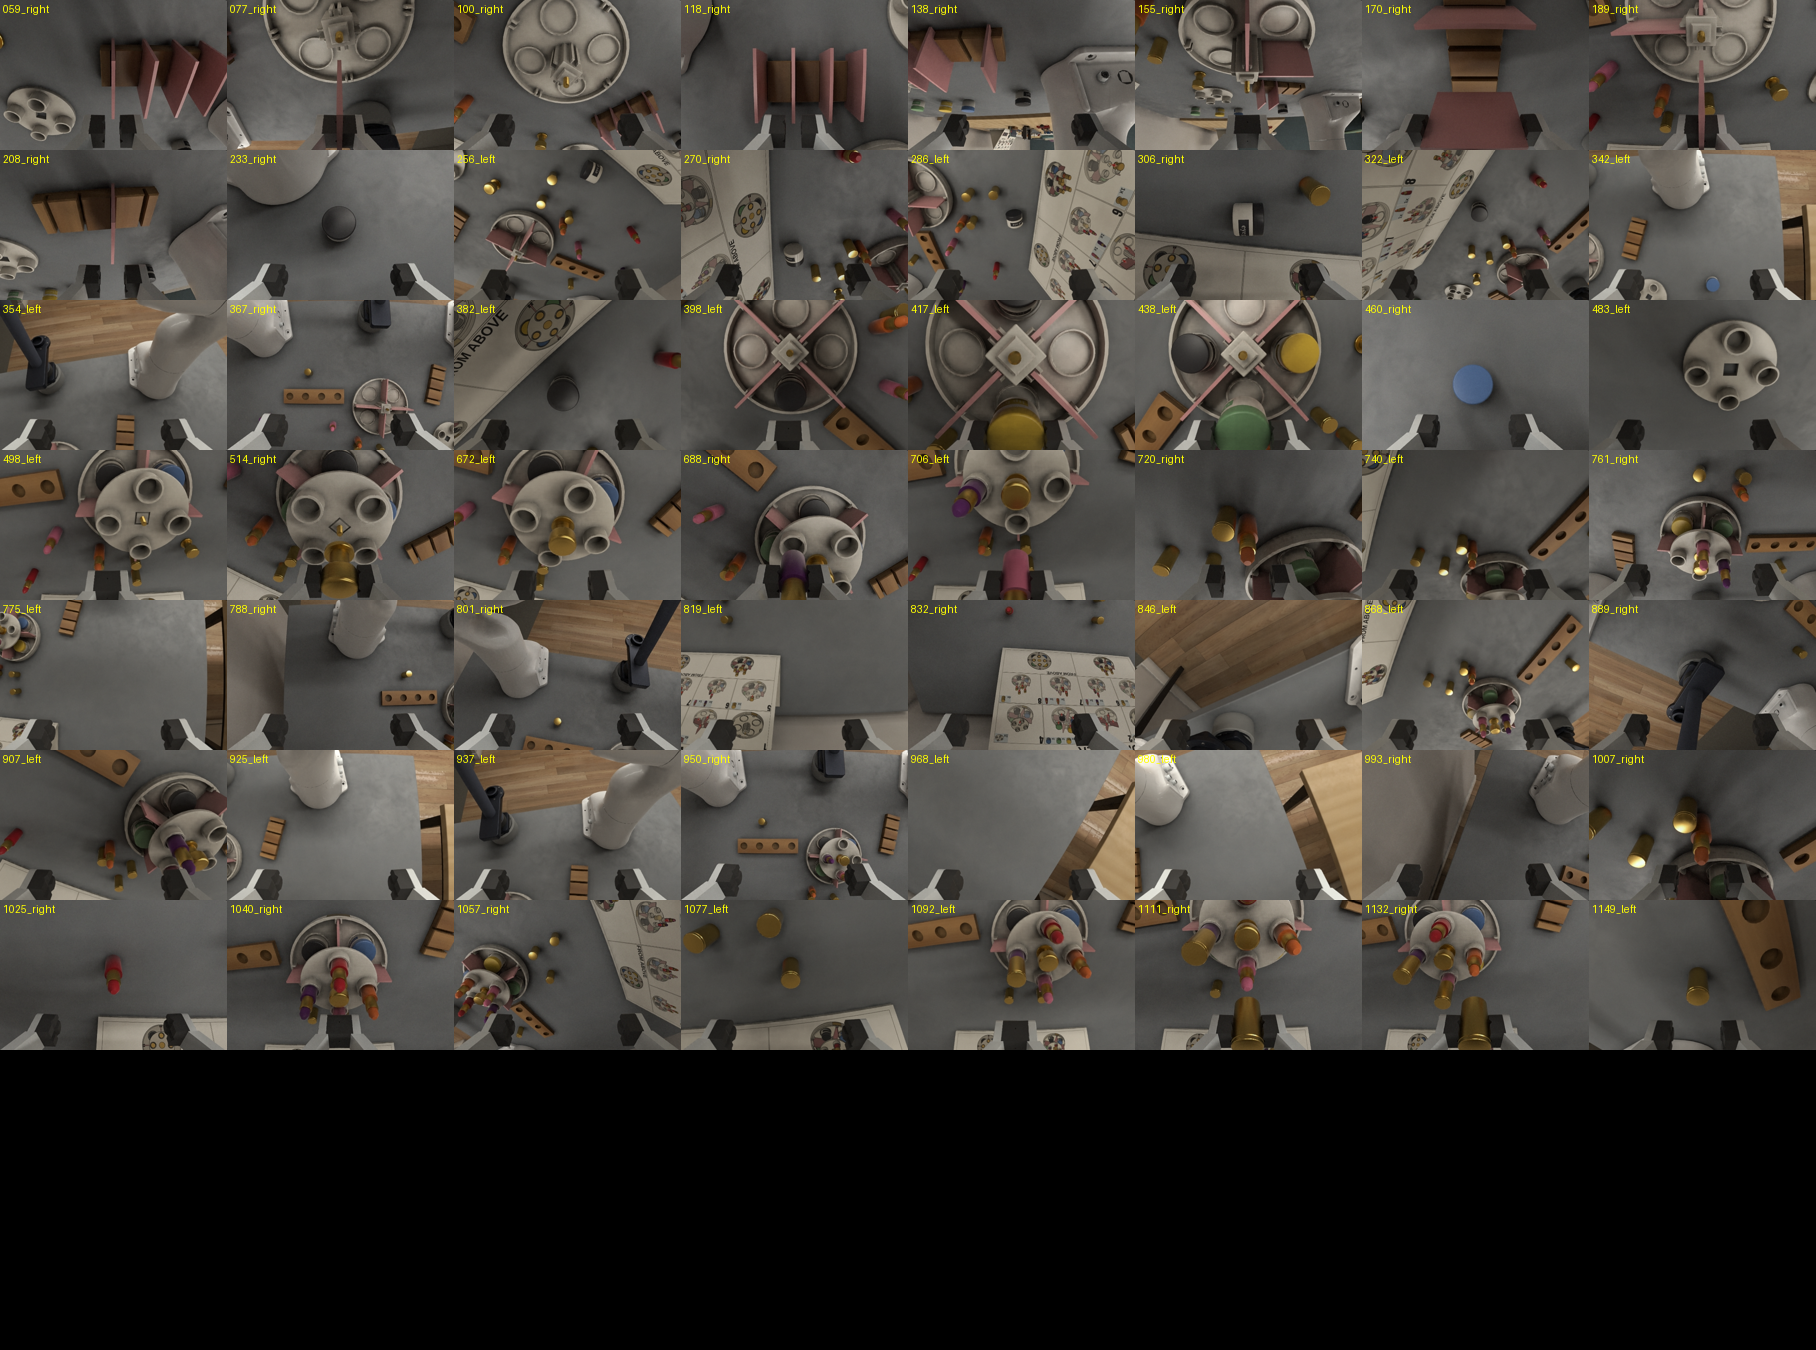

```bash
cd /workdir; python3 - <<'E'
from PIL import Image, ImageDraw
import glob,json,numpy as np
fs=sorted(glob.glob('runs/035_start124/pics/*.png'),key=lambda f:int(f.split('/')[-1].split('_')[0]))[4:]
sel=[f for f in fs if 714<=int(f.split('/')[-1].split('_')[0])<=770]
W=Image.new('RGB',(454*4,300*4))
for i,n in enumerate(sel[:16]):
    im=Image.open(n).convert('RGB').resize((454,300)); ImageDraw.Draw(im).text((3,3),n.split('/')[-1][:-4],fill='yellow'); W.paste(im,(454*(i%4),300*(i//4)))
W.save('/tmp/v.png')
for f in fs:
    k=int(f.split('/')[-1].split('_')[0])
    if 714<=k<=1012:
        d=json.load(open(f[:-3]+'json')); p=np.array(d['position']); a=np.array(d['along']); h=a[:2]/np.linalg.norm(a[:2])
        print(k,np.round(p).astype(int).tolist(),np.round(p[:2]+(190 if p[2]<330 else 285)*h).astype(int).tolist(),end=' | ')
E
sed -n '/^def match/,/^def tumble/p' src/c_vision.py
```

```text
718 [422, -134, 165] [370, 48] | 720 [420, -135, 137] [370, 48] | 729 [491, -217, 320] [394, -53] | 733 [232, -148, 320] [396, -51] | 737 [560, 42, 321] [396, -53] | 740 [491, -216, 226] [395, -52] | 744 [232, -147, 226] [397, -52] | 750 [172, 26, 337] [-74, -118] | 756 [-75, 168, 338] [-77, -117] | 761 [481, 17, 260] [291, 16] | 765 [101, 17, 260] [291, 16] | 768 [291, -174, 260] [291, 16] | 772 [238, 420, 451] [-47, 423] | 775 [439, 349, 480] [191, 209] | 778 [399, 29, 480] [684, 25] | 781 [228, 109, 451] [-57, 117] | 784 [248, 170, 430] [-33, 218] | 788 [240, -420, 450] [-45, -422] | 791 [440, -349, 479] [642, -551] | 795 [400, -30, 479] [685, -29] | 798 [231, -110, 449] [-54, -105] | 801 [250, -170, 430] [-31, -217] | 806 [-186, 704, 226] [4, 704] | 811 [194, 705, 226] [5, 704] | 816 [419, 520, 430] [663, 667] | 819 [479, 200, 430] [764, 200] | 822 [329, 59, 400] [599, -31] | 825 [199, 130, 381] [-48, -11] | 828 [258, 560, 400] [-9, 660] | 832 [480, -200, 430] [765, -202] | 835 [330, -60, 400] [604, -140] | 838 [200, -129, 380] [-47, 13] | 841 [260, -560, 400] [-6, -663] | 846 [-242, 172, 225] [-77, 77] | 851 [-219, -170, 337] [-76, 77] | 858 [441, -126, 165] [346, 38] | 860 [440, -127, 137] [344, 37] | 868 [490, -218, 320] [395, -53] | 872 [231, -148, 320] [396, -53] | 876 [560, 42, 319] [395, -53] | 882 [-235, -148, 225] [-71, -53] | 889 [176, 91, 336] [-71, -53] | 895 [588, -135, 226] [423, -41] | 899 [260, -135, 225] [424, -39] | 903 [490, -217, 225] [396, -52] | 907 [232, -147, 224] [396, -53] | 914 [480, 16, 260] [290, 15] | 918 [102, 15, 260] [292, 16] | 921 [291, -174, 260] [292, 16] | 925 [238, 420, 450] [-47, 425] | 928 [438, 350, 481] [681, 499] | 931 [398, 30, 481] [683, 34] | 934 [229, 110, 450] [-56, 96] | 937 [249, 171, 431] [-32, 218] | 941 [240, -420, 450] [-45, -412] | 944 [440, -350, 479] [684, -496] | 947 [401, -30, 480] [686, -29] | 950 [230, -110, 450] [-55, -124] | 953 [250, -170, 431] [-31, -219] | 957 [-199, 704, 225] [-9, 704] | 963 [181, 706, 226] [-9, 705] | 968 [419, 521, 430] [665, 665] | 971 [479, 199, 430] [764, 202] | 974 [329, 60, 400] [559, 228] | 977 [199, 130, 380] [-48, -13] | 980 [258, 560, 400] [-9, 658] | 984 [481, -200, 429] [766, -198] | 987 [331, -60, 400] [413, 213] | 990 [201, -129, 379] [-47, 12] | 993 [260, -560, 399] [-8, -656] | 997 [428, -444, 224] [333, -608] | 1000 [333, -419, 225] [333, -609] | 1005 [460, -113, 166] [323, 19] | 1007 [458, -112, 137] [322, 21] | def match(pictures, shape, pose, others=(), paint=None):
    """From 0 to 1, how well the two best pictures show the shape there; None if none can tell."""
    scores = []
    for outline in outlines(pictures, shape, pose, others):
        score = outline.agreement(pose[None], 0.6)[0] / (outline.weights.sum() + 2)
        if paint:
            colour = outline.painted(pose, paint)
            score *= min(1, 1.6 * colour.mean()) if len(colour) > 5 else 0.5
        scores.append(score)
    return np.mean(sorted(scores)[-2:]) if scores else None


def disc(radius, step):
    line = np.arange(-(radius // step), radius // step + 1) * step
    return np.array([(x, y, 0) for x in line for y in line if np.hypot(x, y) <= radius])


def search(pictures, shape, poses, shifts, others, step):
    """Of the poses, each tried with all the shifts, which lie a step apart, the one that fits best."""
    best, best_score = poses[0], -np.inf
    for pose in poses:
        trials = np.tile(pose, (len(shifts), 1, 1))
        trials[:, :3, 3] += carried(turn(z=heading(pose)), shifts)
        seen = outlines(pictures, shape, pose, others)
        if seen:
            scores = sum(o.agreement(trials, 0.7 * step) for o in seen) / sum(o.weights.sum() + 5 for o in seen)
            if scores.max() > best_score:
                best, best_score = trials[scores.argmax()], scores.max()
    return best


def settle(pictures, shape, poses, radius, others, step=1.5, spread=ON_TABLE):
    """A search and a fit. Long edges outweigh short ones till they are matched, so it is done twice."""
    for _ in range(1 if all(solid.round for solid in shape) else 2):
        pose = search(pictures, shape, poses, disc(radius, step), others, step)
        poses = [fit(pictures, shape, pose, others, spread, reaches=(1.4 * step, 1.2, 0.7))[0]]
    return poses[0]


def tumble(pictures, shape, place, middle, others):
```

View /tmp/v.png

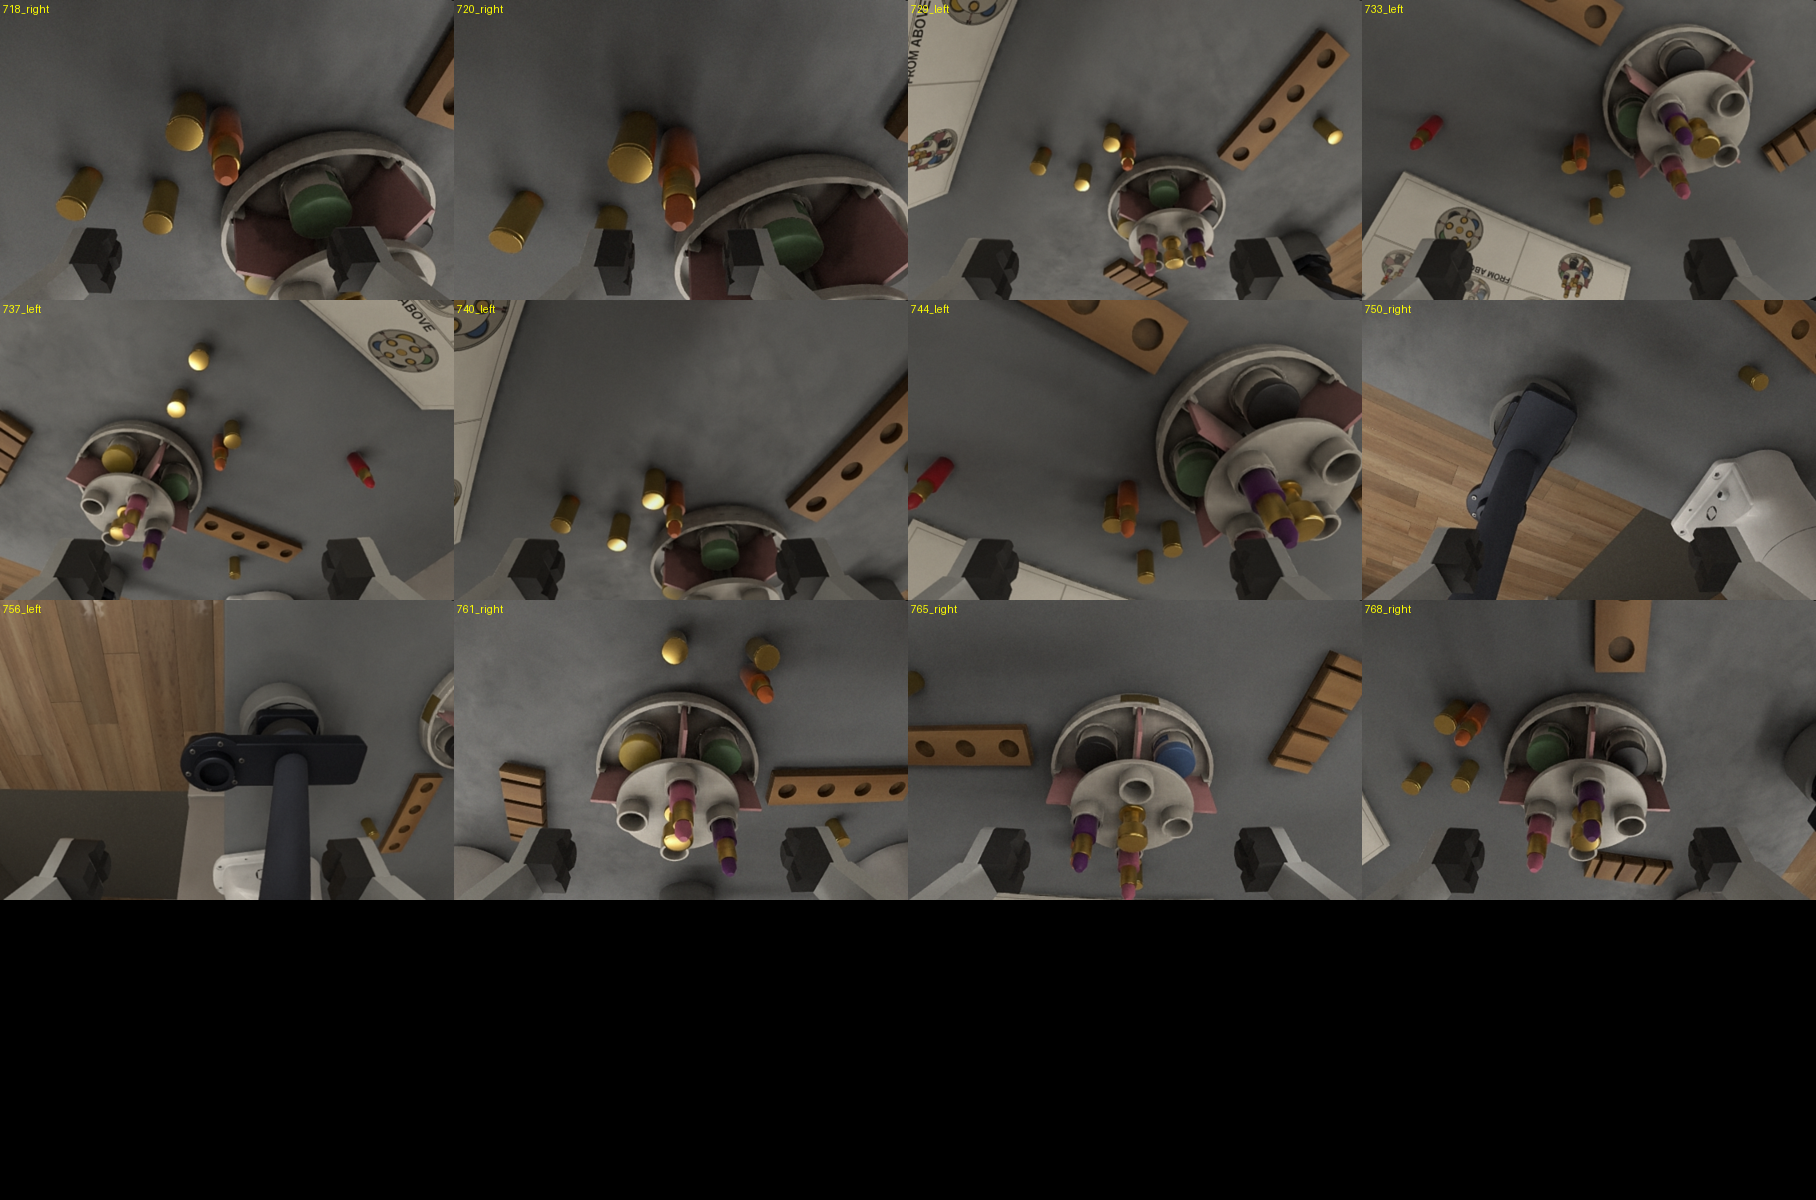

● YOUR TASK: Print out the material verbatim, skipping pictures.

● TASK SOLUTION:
```bash
cd /workdir; python3 - <<'E'
from PIL import Image, ImageDraw
import glob,json,numpy as np
fs=sorted(glob.glob('runs/035_start124/pics/*.png'),key=lambda f:int(f.split('/')[-1].split('_')[0]))[4:]
sel=[f for f in fs if 714<=int(f.split('/')[-1].split('_')[0])<=770]
W=Image.new('RGB',(454*4,300*4))
for i,n in enumerate(sel[:16]):
    im=Image.open(n).convert('RGB').resize((454,300)); ImageDraw.Draw(im).text((3,3),n.split('/')[-1][:-4],fill='yellow'); W.paste(im,(454*(i%4),300*(i//4)))
W.save('/tmp/v.png')
for f in fs:
    k=int(f.split('/')[-1].split('_')[0])
    if 714<=k<=1012:
        d=json.load(open(f[:-3]+'json')); p=np.array(d['position']); a=np.array(d['along']); h=a[:2]/np.linalg.norm(a[:2])
        print(k,np.round(p).astype(int).tolist(),np.round(p[:2]+(190 if p[2]<330 else 285)*h).astype(int).tolist(),end=' | ')
E
sed -n '/^def match/,/^def tumble/p' src/c_vision.py
```

```text
718 [422, -134, 165] [370, 48] | 720 [420, -135, 137] [370, 48] | 729 [491, -217, 320] [394, -53] | 733 [232, -148, 320] [396, -51] | 737 [560, 42, 321] [396, -53] | 740 [491, -216, 226] [395, -52] | 744 [232, -147, 226] [397, -52] | 750 [172, 26, 337] [-74, -118] | 756 [-75, 168, 338] [-77, -117] | 761 [481, 17, 260] [291, 16] | 765 [101, 17, 260] [291, 16] | 768 [291, -174, 260] [291, 16] | 772 [238, 420, 451] [-47, 423] | 775 [439, 349, 480] [191, 209] | 778 [399, 29, 480] [684, 25] | 781 [228, 109, 451] [-57, 117] | 784 [248, 170, 430] [-33, 218] | 788 [240, -420, 450] [-45, -422] | 791 [440, -349, 479] [642, -551] | 795 [400, -30, 479] [685, -29] | 798 [231, -110, 449] [-54, -105] | 801 [250, -170, 430] [-31, -217] | 806 [-186, 704, 226] [4, 704] | 811 [194, 705, 226] [5, 704] | 816 [419, 520, 430] [663, 667] | 819 [479, 200, 430] [764, 200] | 822 [329, 59, 400] [599, -31] | 825 [199, 130, 381] [-48, -11] | 828 [258, 560, 400] [-9, 660] | 832 [480, -200, 430] [765, -202] | 835 [330, -60, 400] [604, -140] | 838 [200, -129, 380] [-47, 13] | 841 [260, -560, 400] [-6, -663] | 846 [-242, 172, 225] [-77, 77] | 851 [-219, -170, 337] [-76, 77] | 858 [441, -126, 165] [346, 38] | 860 [440, -127, 137] [344, 37] | 868 [490, -218, 320] [395, -53] | 872 [231, -148, 320] [396, -53] | 876 [560, 42, 319] [395, -53] | 882 [-235, -148, 225] [-71, -53] | 889 [176, 91, 336] [-71, -53] | 895 [588, -135, 226] [423, -41] | 899 [260, -135, 225] [424, -39] | 903 [490, -217, 225] [396, -52] | 907 [232, -147, 224] [396, -53] | 914 [480, 16, 260] [290, 15] | 918 [102, 15, 260] [292, 16] | 921 [291, -174, 260] [292, 16] | 925 [238, 420, 450] [-47, 425] | 928 [438, 350, 481] [681, 499] | 931 [398, 30, 481] [683, 34] | 934 [229, 110, 450] [-56, 96] | 937 [249, 171, 431] [-32, 218] | 941 [240, -420, 450] [-45, -412] | 944 [440, -350, 479] [684, -496] | 947 [401, -30, 480] [686, -29] | 950 [230, -110, 450] [-55, -124] | 953 [250, -170, 431] [-31, -219] | 957 [-199, 704, 225] [-9, 704] | 963 [181, 706, 226] [-9, 705] | 968 [419, 521, 430] [665, 665] | 971 [479, 199, 430] [764, 202] | 974 [329, 60, 400] [559, 228] | 977 [199, 130, 380] [-48, -13] | 980 [258, 560, 400] [-9, 658] | 984 [481, -200, 429] [766, -198] | 987 [331, -60, 400] [413, 213] | 990 [201, -129, 379] [-47, 12] | 993 [260, -560, 399] [-8, -656] | 997 [428, -444, 224] [333, -608] | 1000 [333, -419, 225] [333, -609] | 1005 [460, -113, 166] [323, 19] | 1007 [458, -112, 137] [322, 21] | def match(pictures, shape, pose, others=(), paint=None):
    """From 0 to 1, how well the two best pictures show the shape there; None if none can tell."""
    scores = []
    for outline in outlines(pictures, shape, pose, others):
        score = outline.agreement(pose[None], 0.6)[0] / (outline.weights.sum() + 2)
        if paint:
            colour = outline.painted(pose, paint)
            score *= min(1, 1.6 * colour.mean()) if len(colour) > 5 else 0.5
        scores.append(score)
    return np.mean(sorted(scores)[-2:]) if scores else None


def disc(radius, step):
    line = np.arange(-(radius // step), radius // step + 1) * step
    return np.array([(x, y, 0) for x in line for y in line if np.hypot(x, y) <= radius])


def search(pictures, shape, poses, shifts, others, step):
    """Of the poses, each tried with all the shifts, which lie a step apart, the one that fits best."""
    best, best_score = poses[0], -np.inf
    for pose in poses:
        trials = np.tile(pose, (len(shifts), 1, 1))
        trials[:, :3, 3] += carried(turn(z=heading(pose)), shifts)
        seen = outlines(pictures, shape, pose, others)
        if seen:
            scores = sum(o.agreement(trials, 0.7 * step) for o in seen) / sum(o.weights.sum() + 5 for o in seen)
            if scores.max() > best_score:
                best, best_score = trials[scores.argmax()], scores.max()
    return best


def settle(pictures, shape, poses, radius, others, step=1.5, spread=ON_TABLE):
    """A search and a fit. Long edges outweigh short ones till they are matched, so it is done twice."""
    for _ in range(1 if all(solid.round for solid in shape) else 2):
        pose = search(pictures, shape, poses, disc(radius, step), others, step)
        poses = [fit(pictures, shape, pose, others, spread, reaches=(1.4 * step, 1.2, 0.7))[0]]
    return poses[0]


def tumble(pictures, shape, place, middle, others):
```

View /tmp/v.png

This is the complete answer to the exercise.